From what I understand the maximum utilisation and highest IBU isomerisation is at 90 minutes, the maximum flavour contribution is at 20 minutes the maximum aroma contribution is at 7 minutes. So what I am considering trying is adding more hops and boil for the final 20 minutes after the oxygen has dissipated from the wort for the IBU's. Drawing off some wort or even just boiling in water the flavour contribution, boiling for 20 minutes and the aroma hops boiled for seven minutes, rapidly cool, no chill the wort as per normal and the following day add the flavour and aroma hops to the 'no chill wort' then pitch the yeast. Just a thought.
 
When no chill cube hopping, for your 20 IBU do you just boil that for an hour per normal, but nothing else until the cube?

How long do you boil for if you did 100% cube hop?

Still boil for 60-90 minutes as usual, I just don't hop it until the cube.

Is it possible that the character of your hops has started to dull due to time, temperature or oxidisation?

Grain to brain in 7 days, with 80g of hops in the keg.

Not likely to be that.
 
Ok, worth bearing in mind that those factors can also impact the quality of hops in storage.
The citra was a fresh pack in this case, but I know some of my hops are getting there, albeit I'm pretty good with sealing. When I lived in Tasmania, getting hops was a bulk Yob affair, so I got good at it.
 
From what I understand the maximum utilisation and highest IBU isomerisation is at 90 minutes, the maximum flavour contribution is at 20 minutes the maximum aroma contribution is at 7 minutes. So what I am considering trying is adding more hops and boil for the final 20 minutes after the oxygen has dissipated from the wort for the IBU's.

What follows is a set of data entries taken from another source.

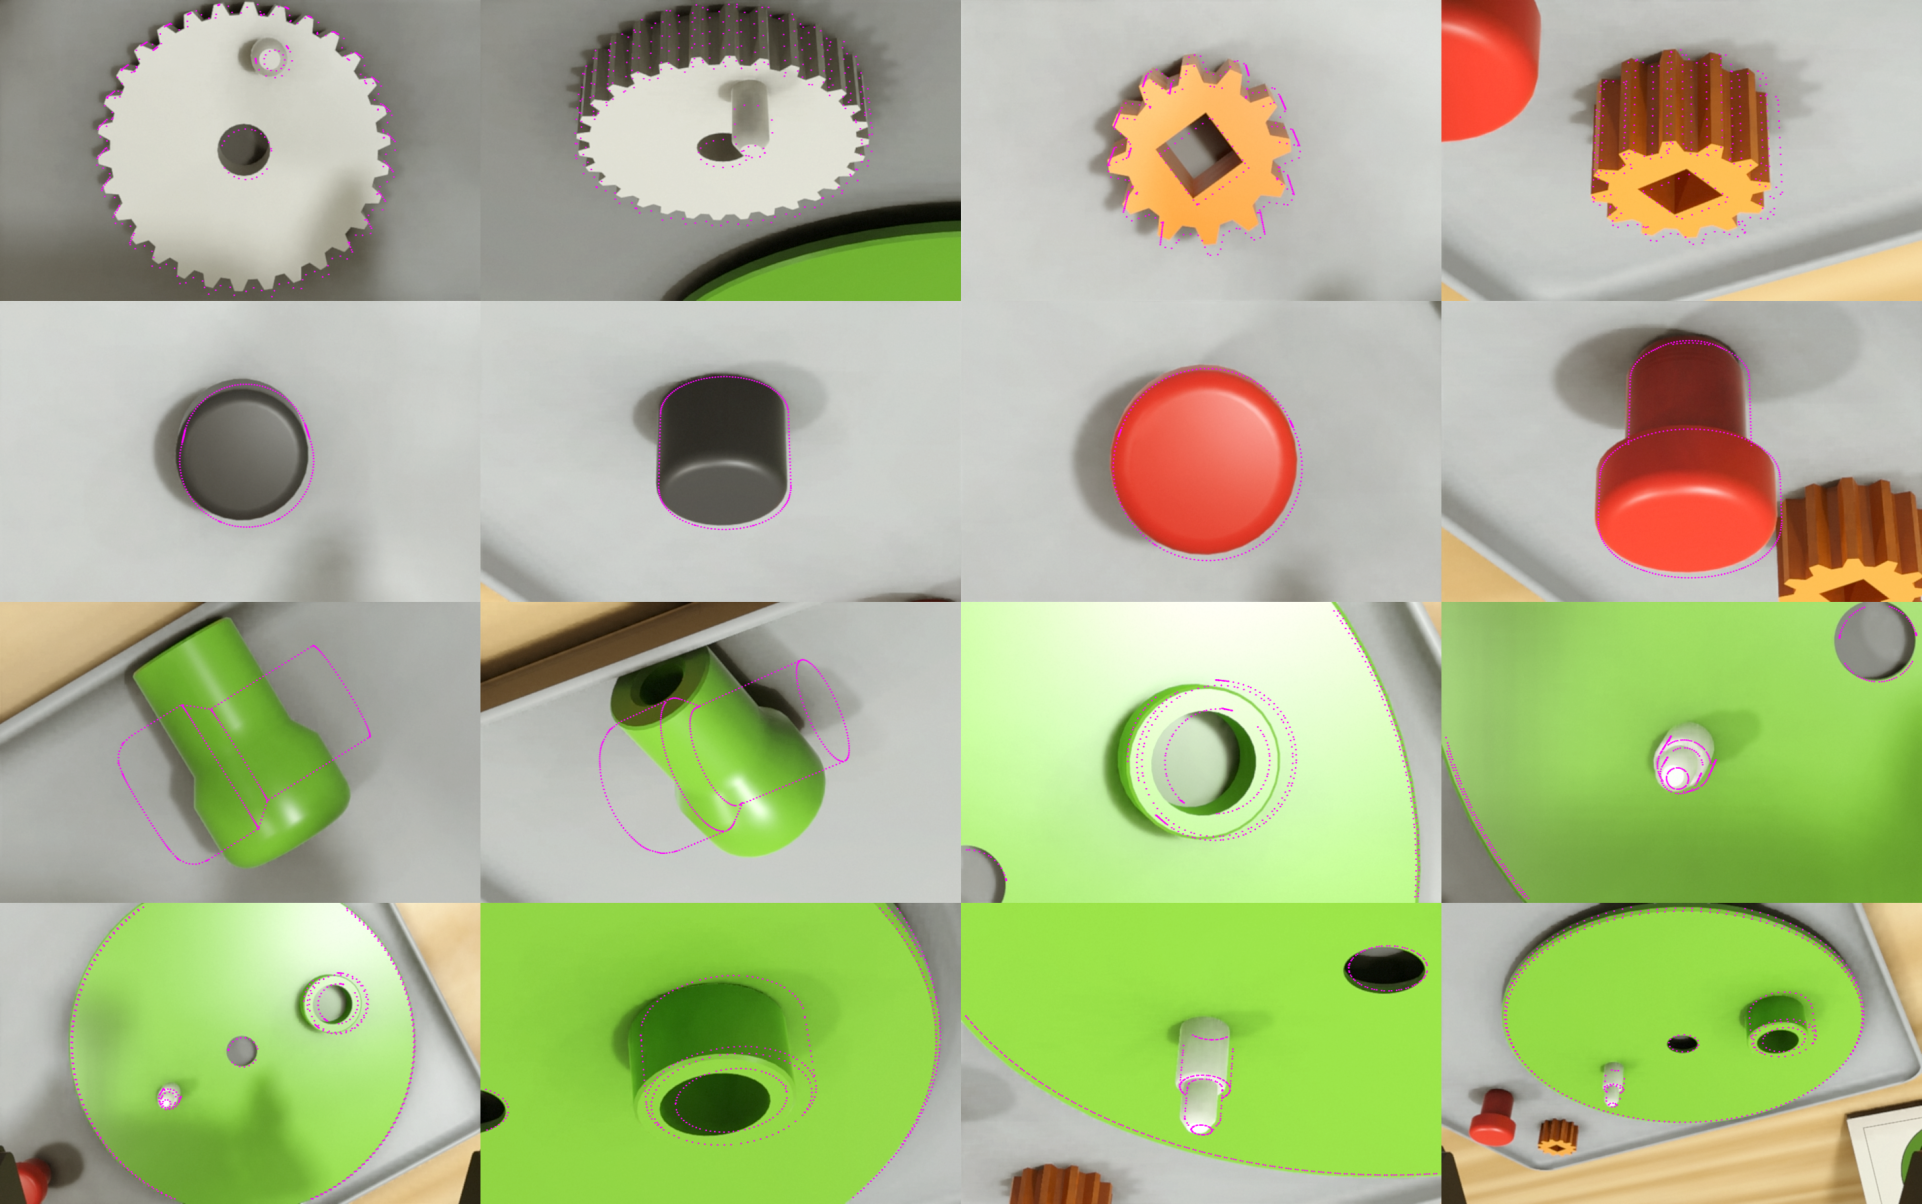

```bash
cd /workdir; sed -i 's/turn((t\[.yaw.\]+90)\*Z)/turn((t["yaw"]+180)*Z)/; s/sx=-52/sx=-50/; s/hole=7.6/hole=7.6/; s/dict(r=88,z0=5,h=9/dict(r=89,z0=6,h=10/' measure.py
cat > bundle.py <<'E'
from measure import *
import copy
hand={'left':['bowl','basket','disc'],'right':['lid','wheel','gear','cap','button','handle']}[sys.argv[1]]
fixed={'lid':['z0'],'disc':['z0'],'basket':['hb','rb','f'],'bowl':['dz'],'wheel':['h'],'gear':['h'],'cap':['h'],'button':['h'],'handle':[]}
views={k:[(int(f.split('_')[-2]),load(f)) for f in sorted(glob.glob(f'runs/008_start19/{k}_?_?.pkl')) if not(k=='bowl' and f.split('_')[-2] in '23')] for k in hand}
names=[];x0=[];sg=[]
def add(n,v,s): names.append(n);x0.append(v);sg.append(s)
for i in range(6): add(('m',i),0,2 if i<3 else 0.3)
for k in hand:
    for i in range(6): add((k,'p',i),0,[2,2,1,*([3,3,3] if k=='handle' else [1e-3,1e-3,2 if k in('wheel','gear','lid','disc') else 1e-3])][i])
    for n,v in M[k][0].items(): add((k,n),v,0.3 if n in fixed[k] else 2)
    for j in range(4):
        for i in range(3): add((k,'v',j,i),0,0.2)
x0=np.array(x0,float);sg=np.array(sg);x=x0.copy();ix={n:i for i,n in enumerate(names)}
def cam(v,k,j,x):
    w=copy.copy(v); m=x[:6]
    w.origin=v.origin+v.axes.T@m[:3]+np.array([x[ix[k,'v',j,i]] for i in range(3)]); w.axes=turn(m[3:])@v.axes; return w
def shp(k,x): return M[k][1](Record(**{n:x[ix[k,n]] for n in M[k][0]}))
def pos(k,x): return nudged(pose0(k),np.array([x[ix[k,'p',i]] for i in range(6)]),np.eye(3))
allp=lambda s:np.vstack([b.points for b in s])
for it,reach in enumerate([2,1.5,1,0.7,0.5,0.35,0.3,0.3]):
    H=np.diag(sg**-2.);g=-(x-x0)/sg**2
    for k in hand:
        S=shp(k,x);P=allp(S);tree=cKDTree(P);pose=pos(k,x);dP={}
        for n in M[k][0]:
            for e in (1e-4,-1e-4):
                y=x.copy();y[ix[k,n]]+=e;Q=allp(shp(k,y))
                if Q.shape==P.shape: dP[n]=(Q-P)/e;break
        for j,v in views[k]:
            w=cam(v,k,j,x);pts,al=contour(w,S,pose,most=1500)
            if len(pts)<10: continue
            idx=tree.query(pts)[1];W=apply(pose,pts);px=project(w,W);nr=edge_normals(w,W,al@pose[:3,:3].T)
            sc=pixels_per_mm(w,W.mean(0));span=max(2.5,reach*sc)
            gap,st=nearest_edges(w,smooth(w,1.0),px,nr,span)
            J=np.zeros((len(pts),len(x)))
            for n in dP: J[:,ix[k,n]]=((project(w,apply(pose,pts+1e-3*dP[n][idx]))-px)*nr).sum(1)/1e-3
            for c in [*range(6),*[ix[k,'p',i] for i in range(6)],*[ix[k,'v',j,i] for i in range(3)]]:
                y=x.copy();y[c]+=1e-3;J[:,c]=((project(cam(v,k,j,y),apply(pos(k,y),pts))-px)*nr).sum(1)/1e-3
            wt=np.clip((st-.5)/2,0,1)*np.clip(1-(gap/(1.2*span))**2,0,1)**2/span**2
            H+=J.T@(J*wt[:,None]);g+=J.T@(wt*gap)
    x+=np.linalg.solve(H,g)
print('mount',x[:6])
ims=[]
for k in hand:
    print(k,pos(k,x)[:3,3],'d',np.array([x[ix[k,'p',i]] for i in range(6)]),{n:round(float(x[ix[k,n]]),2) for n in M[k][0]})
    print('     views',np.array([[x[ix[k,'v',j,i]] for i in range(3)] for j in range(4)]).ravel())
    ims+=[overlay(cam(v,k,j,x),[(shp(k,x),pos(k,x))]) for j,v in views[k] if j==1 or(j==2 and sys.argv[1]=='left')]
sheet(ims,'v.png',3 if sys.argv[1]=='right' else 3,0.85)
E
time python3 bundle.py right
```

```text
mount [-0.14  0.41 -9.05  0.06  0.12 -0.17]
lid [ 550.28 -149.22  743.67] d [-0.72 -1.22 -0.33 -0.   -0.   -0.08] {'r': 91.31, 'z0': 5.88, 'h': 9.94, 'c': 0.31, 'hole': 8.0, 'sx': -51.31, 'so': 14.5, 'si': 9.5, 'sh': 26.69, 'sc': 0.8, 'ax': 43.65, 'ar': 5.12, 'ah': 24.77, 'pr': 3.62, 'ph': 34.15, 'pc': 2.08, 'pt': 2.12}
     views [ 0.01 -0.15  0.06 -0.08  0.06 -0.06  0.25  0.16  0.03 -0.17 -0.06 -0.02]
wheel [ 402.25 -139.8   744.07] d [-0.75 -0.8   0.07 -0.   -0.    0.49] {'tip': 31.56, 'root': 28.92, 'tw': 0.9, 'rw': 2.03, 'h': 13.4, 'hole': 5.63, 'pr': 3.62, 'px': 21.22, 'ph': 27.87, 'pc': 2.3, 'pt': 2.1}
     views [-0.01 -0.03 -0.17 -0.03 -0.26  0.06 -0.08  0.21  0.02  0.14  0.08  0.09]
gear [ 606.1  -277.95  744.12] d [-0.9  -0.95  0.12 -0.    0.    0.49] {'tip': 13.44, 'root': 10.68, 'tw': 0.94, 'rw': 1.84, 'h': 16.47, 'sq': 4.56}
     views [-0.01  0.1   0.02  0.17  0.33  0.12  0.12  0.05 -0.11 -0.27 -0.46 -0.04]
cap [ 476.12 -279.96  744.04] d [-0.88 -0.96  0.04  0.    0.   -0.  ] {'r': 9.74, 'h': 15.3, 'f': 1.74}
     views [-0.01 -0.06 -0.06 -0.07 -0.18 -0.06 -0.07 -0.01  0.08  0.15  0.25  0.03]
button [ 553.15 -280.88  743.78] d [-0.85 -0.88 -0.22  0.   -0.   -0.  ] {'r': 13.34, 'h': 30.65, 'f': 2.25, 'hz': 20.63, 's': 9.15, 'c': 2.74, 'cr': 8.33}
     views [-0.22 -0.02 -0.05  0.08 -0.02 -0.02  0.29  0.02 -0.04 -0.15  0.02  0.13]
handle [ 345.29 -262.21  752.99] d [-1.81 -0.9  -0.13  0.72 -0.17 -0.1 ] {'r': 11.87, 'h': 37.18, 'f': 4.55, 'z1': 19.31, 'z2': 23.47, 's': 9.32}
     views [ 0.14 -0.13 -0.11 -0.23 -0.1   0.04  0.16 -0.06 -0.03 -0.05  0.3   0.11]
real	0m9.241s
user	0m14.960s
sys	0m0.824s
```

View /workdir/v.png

Oft quoted, but I can prove that the first is wrong (the actual maximum is at about 4 hours) and I strongly suspect so are the other two. The five or seven minutes for aroma sounds to me like it was actually derived from doing aroma adds right at the end of the boil but leaving enough time for the hops to react with other proteins so that they fall in the trub.

I find that I really like the flavour contribution from cube hops, though I should add the caveat that I cool the wort to 80 C before cubing.